Wednesday, November 11, 2009

Jobs - Real and Unreal

The White House has wagered an enormous amount of its credibility on the Stimulus package and its ability to create jobs. As I mentioned in this blog previously, the pork-ulus that was the stimulus bill was a laundry list of Democrat programs that had very little to do with job creation. As that became more obvious, the tag line for the program changed from a plan to "create jobs" into "create or save jobs." Note the "or save." That part is practically impossible to track or let alone substantiate. However, as Catwoman might say, "prrrr-fect." Having "fuzzy math" (as one might call it) makes public talking points easier than hard facts. But when hard facts emerge, the talking points become more difficult.

White House economists originally floated the following graph to show how their stimulus plan would improve the jobs situation if passed. Superimposed are red dots that show exactly where we ended up even though Congress passed the plan.


Needless to say - thanks for THAT.

Knowing clear well that it hasn't created jobs, White House moved on to hanging their hat on the "saved" part. They sent out forms to all Stimulus participants asking them how many jobs were gained or saved due to the money. Results: 1,000,000 jobs created or saved! Wahoooo!

But then the digging began. Even using their results, the spending doesn't look too good. At the time of the survey, $250 million of stimulus money was spent and $288 million of tax credits were given. So....that works out to $538,000 per job saved. Those better be pretty good jobs! But if that weren't enough - Local and national news services started to dig too, and found out that many of the supposed jobs "saved" don't actually exist.

The Sacramento Bee newspaper reported, "Up to one-fourth of the 110,000 jobs reported as saved by federal stimulus money in California probably never were in danger." A Florida paper reported that a Florida day care center that claimed stimulus money "saved or created" 129 jobs when in fact the money they got was simply used to give all existing employees raises. The Wall Street Journal reports that a Kentucky shoe store owner, Buddy Moore (no relation), saved nine jobs with $889.60 in federal stimulus money.

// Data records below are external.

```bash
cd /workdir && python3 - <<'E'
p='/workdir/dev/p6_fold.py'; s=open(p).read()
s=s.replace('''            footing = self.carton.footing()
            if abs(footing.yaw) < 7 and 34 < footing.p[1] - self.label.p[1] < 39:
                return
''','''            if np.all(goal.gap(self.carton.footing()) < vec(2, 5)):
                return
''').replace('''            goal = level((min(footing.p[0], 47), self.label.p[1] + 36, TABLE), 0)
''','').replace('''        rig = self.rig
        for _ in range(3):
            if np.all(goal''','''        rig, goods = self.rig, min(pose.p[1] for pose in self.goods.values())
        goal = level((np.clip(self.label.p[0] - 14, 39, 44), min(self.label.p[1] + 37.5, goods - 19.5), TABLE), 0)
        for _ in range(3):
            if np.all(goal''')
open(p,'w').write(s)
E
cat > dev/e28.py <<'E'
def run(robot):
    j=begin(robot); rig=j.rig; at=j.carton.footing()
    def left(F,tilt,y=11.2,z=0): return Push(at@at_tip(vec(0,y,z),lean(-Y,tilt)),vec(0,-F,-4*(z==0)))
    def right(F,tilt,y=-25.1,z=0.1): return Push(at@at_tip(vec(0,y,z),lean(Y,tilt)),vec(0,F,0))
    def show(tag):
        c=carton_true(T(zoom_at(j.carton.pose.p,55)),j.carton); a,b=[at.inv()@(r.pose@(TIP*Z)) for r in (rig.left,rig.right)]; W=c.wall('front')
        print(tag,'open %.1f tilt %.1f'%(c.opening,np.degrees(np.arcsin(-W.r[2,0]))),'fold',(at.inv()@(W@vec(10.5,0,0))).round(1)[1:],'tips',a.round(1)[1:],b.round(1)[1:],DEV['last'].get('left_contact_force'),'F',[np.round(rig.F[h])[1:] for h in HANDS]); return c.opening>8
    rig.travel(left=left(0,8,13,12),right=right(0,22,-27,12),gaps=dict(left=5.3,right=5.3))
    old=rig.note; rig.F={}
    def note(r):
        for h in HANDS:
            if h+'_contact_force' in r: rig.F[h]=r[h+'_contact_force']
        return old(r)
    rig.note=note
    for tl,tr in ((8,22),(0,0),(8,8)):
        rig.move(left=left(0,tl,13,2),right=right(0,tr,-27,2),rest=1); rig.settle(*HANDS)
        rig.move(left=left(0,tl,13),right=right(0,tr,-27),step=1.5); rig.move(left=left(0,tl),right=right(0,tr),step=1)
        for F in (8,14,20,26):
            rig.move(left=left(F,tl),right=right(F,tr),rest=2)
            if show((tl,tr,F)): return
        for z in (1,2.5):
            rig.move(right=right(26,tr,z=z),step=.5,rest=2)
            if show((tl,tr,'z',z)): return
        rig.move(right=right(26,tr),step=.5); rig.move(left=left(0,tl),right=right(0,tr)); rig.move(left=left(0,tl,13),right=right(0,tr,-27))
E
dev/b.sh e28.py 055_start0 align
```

How? Well, he supplied nine shoes to the Army Corps of Engineers. Somewhat confused, he determined that those nine engineers couldn't do their jobs without shoes, so 9 shoes = 9 jobs. Even The Boston Globe reports today, "While Massachusetts recipients of federal stimulus money collectively report 12,374 jobs saved or created, a Globe review shows that number is wildly exaggerated." They go on to cite a specific instance,

"One of the largest reported jobs figures comes from Bridgewater State College, which is listed as using $77,181 in stimulus money for 160 full-time work-study jobs for students. But Bridgewater State spokesman Bryan Baldwin said the college made a mistake and the actual number of new jobs was “almost nothing.’’ "

The list goes on.

The problem stems from how people were supposed to count "saved or created" jobs. Simply stated: If any employee's salary is paid, in whole or in part [any part!], count that as a job "saved or created" by the spending. So, if a factory gets $5000, and divides that, $50 a worker, among 100 workers, thats how many jobs were "saved or created."

I liken this "jobs" survey to auto dealership customer surveys. If you have purchased a car, or had a car serviced in the last few years, I'm sure you have been subjected to the dreaded customer service satisfaction survey. On it's own, it sounds like a good idea. OEMs want to rank their service providers in terms of quality. However, on their scale of 1-5, nothing is good except a perfect score, a five. Therefore, after you've purchased/serviced a car, you get the salesman speach, "you will get contacted to take a survey. Only "5" matters, so please tell the survey taker '5' on all items. Anything less than '5' is a failing grade." In many cases, they offer you a benefit for giving all fives - free oil change, etc. So the OEMs take the time to conduct these surveys, but the data are worthless based on how the survey is constructed. Nevertheless, the OEMs don't care! They get to promote "perfect customer satisfaction."

The "saved" jobs report is the same thing. Participants who received money, don't really know how many jobs they "saved," so they provide the most optimistic scenario. There is no incentive to be conservative, because those that created the survey want to see the most amount of jobs possible. They WANT to be told what they WANT to hear.